She also makes pasta. A lot, lot, lot of pasta. Because… her pot is magic! And this magic pot can make as much pasta as Strega Nona ever wants, as long as she blows three kisses <kiss, kiss, kiss> into the pot after singing her magic, pasta-producing spell. (Today this spell is called Grubhub.)
All is well in Strega Nona’s softly lit world, where the colors are creamy and the edges are not sharp, until one day, a man named Big Anthony, her helper, overhears her spell but doesn’t see her do the three-kiss closer <kiss, kiss, kiss>. So, with good intentions but not enough information, Big Anthony makes a magic pot of pasta… but doesn’t know how to turn it off. So pasta grows and goes and grows and goes until it threatens to drown out the whole village in its doughy doom!
When Strega Nona returns, feet sore from a hard day traipsing the hills to bring kindness and, I presume, lavender oils to the warty townspeople, she stops the spell and makes Big Anthony clean up the mess by handing him a fork. Mangia!

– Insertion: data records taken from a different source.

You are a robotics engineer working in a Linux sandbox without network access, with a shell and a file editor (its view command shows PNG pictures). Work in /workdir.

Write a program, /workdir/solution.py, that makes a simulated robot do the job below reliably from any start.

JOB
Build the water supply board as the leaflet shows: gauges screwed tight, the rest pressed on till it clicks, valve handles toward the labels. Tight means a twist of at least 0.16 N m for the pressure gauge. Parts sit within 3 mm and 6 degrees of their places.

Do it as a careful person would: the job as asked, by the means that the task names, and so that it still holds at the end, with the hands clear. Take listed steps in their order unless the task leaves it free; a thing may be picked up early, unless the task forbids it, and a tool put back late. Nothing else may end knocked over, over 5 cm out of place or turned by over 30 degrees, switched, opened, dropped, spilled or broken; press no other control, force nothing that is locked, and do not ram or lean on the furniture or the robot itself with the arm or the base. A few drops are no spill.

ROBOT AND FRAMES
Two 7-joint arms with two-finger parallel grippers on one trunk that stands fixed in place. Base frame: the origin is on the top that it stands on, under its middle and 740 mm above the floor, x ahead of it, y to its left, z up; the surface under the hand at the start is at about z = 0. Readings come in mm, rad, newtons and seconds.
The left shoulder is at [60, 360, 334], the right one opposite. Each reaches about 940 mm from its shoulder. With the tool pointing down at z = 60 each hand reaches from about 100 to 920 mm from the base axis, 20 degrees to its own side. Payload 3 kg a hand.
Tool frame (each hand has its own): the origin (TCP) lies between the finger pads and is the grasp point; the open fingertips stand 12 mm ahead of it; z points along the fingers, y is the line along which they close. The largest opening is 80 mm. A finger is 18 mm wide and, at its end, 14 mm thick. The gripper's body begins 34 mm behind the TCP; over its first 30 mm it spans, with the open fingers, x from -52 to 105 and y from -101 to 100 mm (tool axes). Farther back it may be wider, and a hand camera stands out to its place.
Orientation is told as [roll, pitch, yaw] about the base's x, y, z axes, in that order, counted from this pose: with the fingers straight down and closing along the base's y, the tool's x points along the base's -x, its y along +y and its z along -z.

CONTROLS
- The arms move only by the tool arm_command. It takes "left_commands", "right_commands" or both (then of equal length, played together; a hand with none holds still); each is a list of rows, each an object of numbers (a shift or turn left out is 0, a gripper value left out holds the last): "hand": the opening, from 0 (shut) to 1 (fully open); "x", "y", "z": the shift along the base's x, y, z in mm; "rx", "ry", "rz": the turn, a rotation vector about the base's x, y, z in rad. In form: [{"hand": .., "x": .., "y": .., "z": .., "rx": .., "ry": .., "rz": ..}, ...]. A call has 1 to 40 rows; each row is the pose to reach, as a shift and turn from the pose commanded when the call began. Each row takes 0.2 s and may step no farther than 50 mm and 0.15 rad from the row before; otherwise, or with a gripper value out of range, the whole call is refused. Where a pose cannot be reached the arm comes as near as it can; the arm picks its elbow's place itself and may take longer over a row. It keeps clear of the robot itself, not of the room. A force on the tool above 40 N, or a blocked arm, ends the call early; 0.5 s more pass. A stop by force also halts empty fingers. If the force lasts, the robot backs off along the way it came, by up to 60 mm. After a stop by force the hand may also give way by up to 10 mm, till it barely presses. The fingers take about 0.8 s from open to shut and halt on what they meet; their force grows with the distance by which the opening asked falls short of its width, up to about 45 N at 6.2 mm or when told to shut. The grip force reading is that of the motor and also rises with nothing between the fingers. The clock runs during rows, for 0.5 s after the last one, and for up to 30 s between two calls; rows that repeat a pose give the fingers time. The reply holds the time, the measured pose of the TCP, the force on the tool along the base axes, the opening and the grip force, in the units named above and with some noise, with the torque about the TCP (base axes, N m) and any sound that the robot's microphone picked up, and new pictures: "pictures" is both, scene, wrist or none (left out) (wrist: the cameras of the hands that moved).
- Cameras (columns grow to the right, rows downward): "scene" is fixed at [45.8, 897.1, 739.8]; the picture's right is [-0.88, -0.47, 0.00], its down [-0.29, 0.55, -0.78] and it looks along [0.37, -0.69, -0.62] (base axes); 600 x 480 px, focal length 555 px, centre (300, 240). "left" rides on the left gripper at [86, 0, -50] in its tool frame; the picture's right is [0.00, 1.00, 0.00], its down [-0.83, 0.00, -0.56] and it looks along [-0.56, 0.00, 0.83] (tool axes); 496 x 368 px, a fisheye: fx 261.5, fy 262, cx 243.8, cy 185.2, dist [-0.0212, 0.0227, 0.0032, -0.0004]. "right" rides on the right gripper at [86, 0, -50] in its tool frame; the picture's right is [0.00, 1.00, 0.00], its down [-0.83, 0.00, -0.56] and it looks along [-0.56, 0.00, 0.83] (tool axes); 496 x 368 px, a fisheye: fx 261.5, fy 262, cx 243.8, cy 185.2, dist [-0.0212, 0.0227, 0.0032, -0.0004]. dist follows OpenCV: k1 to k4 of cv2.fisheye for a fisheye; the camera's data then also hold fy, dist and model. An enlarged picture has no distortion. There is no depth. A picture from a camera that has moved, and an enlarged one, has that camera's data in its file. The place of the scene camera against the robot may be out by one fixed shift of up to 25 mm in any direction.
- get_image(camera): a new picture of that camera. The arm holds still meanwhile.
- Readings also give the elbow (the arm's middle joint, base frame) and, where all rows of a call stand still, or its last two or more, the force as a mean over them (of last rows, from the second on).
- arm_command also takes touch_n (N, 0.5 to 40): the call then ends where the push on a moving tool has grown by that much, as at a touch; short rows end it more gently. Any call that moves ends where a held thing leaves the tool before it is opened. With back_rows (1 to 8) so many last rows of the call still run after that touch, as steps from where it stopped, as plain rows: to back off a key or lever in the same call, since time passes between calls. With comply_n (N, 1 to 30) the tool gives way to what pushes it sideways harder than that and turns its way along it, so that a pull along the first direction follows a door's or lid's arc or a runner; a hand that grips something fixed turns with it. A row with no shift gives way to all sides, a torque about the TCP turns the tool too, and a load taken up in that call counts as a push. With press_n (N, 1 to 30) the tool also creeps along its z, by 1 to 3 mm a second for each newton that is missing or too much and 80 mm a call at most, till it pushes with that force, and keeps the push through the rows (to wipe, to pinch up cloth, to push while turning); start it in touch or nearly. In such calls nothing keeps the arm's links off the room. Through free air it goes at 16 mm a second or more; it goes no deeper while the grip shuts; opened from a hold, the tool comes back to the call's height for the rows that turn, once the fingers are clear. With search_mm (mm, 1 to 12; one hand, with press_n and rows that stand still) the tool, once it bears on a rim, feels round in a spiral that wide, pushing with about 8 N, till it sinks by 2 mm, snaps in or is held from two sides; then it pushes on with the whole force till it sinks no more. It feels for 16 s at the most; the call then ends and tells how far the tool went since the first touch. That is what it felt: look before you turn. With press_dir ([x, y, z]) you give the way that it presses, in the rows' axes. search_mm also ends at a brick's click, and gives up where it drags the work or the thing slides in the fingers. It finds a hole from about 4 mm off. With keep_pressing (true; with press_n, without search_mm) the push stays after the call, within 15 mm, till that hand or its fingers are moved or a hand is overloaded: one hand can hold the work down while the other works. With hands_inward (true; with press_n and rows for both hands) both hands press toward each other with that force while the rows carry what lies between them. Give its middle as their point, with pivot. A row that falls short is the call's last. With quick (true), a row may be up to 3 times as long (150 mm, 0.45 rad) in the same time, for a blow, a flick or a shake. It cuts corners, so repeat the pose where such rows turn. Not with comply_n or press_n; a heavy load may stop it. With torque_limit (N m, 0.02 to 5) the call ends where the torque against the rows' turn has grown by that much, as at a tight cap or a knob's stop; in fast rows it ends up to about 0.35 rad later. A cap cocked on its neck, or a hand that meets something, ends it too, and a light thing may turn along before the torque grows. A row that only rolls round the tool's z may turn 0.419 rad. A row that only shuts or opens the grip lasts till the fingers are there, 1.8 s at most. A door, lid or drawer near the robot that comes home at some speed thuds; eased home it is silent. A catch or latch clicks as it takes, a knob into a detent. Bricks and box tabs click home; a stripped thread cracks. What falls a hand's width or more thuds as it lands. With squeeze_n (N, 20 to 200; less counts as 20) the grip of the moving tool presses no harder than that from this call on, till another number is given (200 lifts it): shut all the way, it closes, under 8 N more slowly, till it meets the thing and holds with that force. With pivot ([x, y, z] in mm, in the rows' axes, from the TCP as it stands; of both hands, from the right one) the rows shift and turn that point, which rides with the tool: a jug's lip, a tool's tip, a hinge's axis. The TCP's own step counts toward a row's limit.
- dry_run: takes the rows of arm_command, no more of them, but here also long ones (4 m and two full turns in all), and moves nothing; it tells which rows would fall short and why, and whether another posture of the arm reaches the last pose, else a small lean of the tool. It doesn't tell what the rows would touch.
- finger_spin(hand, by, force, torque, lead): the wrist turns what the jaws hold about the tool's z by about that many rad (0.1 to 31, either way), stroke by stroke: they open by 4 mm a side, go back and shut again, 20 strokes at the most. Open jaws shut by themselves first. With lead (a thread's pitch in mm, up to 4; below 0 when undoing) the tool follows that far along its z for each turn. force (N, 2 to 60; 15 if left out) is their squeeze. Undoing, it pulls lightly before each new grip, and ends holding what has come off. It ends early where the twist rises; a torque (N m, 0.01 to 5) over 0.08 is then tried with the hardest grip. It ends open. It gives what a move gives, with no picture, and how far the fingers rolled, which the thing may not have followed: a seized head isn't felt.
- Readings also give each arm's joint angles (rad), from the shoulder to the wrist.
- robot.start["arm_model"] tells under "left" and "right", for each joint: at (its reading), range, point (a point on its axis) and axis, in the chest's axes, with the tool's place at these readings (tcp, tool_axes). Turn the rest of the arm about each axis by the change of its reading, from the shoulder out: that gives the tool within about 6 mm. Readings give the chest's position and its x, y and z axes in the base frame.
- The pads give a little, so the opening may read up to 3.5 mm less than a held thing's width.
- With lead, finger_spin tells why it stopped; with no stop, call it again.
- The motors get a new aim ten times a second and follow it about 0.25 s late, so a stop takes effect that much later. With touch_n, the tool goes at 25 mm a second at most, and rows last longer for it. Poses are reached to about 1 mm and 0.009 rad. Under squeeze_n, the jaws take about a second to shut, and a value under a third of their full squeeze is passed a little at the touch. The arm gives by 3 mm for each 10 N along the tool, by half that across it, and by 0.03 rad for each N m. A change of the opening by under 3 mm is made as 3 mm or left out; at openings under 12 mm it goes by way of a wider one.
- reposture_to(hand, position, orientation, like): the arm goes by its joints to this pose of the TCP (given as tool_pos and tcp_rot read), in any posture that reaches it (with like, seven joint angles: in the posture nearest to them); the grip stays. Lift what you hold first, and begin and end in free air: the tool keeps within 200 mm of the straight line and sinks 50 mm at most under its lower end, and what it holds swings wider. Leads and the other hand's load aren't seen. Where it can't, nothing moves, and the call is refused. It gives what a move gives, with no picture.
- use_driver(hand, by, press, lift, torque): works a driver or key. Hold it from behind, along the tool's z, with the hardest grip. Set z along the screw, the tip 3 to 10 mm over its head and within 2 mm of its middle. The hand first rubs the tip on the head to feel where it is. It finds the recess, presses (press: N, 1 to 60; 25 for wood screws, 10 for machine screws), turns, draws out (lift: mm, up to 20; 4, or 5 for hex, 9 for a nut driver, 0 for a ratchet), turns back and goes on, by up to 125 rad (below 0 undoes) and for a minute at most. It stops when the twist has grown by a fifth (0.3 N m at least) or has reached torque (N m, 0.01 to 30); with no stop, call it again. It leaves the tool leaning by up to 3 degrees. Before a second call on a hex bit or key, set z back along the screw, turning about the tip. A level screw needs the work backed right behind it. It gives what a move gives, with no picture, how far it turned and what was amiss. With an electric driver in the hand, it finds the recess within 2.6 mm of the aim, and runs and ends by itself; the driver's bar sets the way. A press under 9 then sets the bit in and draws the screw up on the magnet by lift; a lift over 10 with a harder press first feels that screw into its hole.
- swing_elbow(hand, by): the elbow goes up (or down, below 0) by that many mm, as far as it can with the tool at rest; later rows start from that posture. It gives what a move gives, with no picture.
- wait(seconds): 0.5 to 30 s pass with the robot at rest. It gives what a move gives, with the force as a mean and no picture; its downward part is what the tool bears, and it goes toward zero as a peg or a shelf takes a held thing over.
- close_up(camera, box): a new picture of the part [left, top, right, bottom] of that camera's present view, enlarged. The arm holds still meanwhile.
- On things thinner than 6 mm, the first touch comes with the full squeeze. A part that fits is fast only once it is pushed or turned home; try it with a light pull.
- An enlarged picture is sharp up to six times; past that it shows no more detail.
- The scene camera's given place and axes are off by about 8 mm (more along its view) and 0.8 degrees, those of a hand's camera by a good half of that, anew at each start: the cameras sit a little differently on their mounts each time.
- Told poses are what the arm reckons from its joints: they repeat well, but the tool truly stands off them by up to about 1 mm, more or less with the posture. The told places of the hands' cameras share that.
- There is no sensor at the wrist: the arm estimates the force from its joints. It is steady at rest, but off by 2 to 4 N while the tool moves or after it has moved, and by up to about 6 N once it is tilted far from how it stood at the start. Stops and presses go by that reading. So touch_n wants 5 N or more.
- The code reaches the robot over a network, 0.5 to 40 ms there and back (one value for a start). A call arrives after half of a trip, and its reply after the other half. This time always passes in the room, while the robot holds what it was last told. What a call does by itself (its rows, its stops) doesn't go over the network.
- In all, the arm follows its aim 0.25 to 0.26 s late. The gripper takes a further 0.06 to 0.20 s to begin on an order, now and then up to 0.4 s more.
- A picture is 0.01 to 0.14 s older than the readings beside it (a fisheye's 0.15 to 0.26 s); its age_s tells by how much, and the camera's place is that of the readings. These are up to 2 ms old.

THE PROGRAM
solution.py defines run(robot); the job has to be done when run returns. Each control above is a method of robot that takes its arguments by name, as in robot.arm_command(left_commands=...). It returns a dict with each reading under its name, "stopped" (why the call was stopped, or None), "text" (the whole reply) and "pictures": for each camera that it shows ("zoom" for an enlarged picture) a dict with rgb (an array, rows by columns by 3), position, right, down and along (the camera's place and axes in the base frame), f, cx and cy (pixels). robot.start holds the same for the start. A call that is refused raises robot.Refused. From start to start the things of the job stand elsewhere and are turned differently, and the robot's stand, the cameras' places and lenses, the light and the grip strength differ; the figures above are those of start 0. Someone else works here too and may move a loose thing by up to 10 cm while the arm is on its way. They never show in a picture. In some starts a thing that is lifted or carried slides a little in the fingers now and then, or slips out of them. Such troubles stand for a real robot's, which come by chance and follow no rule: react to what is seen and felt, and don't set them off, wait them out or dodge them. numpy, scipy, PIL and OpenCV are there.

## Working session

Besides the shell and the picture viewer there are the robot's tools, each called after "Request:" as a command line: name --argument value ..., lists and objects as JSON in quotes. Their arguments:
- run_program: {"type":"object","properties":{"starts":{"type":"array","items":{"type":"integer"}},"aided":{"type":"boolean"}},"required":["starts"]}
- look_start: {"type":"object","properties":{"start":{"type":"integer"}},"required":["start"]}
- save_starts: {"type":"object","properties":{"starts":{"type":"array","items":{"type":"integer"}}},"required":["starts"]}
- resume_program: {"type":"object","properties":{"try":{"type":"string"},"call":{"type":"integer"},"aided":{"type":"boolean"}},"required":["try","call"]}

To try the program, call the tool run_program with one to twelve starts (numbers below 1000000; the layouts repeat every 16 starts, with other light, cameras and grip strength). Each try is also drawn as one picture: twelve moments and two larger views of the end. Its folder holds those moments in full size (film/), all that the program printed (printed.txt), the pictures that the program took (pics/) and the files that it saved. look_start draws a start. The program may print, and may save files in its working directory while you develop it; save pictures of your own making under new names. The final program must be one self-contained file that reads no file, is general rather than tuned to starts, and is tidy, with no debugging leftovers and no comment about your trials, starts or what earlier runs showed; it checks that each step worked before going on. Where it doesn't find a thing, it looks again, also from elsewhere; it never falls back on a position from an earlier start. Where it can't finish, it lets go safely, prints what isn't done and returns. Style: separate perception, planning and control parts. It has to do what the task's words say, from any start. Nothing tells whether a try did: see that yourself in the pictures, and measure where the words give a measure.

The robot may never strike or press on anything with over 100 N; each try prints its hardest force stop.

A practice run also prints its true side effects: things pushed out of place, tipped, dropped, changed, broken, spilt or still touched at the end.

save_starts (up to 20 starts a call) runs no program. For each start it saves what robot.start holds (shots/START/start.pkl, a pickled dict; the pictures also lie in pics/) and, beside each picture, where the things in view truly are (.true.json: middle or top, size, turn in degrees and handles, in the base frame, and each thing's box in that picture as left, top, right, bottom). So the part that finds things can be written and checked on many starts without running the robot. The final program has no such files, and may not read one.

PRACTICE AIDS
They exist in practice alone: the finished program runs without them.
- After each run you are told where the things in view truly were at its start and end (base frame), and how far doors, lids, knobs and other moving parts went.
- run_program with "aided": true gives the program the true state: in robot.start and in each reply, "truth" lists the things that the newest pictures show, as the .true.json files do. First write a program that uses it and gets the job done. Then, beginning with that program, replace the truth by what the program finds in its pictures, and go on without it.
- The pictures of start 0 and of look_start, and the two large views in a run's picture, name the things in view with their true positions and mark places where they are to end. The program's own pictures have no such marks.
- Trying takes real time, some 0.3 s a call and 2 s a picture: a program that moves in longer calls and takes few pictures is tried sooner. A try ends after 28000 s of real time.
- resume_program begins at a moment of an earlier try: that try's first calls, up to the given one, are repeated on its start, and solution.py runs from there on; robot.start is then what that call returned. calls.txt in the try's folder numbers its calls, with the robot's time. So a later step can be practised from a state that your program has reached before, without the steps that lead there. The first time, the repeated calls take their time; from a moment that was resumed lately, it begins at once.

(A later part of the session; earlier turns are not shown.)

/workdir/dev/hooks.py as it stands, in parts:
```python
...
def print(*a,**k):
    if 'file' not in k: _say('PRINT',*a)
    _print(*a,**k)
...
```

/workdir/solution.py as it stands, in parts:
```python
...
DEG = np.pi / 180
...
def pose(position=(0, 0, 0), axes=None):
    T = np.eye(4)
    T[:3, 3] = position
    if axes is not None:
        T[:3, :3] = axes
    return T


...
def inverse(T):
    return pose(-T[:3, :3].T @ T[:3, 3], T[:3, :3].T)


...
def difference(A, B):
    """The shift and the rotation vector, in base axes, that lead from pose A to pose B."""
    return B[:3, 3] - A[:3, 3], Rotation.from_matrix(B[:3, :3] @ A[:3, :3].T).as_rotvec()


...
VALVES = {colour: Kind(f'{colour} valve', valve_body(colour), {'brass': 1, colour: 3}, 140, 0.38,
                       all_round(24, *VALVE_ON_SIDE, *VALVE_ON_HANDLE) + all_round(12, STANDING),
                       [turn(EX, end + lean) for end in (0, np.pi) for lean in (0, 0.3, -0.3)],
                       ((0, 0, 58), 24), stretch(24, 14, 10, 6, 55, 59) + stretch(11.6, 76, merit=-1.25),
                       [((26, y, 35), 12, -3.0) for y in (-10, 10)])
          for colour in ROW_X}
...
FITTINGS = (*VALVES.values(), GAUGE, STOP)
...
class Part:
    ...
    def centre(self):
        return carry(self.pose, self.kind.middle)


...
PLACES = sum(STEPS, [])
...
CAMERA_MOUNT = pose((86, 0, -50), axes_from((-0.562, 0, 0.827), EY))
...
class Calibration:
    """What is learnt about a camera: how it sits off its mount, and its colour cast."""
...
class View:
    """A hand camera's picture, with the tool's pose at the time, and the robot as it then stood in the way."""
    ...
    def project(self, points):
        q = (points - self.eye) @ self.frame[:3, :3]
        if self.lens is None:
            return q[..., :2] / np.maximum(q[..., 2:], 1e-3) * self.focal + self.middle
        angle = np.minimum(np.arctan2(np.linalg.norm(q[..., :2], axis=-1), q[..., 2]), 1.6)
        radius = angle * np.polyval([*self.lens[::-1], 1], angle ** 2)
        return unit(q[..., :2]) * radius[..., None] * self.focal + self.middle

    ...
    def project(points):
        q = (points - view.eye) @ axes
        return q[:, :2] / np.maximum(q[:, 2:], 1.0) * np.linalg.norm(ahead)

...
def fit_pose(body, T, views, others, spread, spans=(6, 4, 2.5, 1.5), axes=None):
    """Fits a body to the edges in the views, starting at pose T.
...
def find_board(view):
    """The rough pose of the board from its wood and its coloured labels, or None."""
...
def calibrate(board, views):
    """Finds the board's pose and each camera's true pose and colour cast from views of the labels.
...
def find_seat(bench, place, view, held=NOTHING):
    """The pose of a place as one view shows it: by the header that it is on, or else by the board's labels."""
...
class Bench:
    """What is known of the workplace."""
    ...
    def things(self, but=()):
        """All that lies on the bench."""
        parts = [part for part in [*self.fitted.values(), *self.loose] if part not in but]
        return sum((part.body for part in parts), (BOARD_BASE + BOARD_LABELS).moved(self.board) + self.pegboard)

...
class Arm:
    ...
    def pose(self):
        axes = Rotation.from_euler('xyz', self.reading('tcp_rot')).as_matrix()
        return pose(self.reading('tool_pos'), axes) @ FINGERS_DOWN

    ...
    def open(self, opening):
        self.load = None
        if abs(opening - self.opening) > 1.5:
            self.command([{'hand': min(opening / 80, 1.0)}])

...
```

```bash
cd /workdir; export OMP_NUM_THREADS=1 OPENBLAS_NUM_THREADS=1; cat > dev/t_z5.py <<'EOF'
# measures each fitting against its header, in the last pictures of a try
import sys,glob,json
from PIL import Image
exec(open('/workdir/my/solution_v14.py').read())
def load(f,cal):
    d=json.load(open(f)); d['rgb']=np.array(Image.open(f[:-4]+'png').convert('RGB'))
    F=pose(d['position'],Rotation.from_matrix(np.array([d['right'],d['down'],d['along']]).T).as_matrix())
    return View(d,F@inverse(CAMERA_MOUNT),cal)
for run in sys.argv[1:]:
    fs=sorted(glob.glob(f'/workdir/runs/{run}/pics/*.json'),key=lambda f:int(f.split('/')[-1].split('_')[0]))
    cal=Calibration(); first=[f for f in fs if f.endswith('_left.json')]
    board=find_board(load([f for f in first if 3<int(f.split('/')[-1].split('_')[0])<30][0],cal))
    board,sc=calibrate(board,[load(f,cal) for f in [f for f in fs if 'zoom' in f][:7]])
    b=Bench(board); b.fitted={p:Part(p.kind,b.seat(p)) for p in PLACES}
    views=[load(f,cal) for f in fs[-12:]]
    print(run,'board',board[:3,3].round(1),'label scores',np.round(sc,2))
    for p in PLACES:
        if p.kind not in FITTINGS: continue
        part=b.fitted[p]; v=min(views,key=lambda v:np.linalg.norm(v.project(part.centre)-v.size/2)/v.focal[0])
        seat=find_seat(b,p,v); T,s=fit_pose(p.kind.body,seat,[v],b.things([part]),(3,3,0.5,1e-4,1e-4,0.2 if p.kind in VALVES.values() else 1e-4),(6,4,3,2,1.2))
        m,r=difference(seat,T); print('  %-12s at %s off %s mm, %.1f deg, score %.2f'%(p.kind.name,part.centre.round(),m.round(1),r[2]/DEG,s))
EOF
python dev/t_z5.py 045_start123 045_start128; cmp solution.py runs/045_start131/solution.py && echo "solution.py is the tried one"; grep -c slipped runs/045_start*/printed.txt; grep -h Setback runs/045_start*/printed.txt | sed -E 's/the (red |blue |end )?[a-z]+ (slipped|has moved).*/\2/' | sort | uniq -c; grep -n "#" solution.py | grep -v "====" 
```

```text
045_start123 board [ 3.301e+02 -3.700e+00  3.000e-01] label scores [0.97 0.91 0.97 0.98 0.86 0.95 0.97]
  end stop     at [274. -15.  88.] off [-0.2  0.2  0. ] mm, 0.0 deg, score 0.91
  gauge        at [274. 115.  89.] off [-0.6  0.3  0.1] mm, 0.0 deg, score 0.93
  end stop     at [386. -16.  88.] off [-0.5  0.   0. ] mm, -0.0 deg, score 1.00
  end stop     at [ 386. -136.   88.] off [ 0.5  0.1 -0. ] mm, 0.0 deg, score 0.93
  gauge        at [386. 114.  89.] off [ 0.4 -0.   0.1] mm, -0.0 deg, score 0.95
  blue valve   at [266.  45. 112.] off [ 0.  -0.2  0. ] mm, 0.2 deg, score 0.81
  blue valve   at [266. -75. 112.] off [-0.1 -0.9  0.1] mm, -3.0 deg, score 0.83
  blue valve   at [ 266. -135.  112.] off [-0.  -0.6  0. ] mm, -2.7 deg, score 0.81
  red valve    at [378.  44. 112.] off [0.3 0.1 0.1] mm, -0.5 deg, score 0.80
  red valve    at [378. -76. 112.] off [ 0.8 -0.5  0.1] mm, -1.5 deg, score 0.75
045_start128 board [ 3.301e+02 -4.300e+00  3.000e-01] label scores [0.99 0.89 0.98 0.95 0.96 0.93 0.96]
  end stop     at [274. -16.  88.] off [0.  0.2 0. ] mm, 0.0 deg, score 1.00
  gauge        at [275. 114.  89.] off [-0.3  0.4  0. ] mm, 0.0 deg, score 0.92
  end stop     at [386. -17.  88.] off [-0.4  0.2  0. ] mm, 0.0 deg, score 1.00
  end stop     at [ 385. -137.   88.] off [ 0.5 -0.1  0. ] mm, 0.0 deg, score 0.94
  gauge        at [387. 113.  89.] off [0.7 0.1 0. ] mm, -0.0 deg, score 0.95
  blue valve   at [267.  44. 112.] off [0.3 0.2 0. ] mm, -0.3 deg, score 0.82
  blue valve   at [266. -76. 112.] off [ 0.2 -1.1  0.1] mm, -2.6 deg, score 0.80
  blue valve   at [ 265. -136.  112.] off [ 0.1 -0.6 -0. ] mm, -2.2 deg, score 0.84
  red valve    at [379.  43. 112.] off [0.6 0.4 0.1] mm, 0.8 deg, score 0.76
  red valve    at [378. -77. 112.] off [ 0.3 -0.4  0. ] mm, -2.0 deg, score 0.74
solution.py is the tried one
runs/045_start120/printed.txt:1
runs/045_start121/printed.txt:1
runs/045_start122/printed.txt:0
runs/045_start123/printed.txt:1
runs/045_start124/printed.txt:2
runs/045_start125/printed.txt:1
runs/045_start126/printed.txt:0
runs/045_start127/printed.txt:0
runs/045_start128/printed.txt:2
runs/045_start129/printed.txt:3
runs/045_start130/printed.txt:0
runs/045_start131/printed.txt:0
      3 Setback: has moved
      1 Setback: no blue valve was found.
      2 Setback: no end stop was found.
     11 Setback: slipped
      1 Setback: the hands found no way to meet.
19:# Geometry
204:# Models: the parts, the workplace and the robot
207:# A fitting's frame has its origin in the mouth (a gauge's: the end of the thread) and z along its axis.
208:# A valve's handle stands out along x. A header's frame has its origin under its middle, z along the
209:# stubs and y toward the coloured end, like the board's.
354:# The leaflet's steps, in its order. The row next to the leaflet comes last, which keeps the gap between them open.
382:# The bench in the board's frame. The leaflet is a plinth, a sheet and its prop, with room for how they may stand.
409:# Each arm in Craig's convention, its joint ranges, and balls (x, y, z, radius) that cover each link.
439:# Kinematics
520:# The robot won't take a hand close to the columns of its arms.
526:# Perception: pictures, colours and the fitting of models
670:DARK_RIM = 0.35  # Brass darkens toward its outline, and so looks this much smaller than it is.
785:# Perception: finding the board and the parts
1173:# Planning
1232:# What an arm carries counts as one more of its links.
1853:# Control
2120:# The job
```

… I love this Strega Nona story so much, especially because it’s tied to such a happy memory—someone lovely reading aloud, in a mysteriously exciting school-day kind of way. But even so, I completely forgot about Strega Nona and her magic and that there was ever a time when I was innocent enough to delight in nothing but the imagining of pasta taking over a whole town.
Then I saw a random headline somewhere about Tomie dePaola’s new book “Quiet,” and it wasn’t his name that alit me from within, but that unmistakable illustrative style. I saw the gentle outline of his characters, the thoughtful pastel colors from his worlds, and like the snap-pop of a lighter, my mind shot out “STREGA NONA” from the murky depths, and off I went chasing the clickbait. Finding meaningful stuff in such as way is modern day magic, yes?

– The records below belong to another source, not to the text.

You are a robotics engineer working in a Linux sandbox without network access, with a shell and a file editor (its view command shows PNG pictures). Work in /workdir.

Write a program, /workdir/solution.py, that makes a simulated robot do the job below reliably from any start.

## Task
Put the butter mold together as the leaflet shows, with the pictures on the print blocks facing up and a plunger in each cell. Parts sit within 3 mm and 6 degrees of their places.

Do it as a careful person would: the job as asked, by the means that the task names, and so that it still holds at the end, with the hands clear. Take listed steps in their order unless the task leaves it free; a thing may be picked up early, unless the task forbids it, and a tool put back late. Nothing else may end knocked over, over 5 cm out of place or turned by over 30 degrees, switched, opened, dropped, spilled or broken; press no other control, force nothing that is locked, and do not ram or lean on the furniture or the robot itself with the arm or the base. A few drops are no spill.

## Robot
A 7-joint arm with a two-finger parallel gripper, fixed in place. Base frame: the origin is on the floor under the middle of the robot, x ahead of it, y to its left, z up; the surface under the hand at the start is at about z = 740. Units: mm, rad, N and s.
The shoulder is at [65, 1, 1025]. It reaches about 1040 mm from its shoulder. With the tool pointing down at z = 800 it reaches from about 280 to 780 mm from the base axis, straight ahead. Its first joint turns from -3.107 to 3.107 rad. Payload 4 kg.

“Quiet,” like Strega Nona, is also magical, with illustrations like a hug, but the magic is found in something we all have. No secret recipe here. No fated headline coming your way. Instead, the magic can be found in quiet. In stillness. In the <kiss, kiss, kiss> of shhhhh-ing that can stop, not pasta, but a brain from overflowing.
Read the book here or the Kirkus review here. Related: This wonderful meditation on stillness, gifted to me recently from a new friend.
Slow down.
Listen.
Enjoy.
Mangia.
Kiss, kiss, kiss.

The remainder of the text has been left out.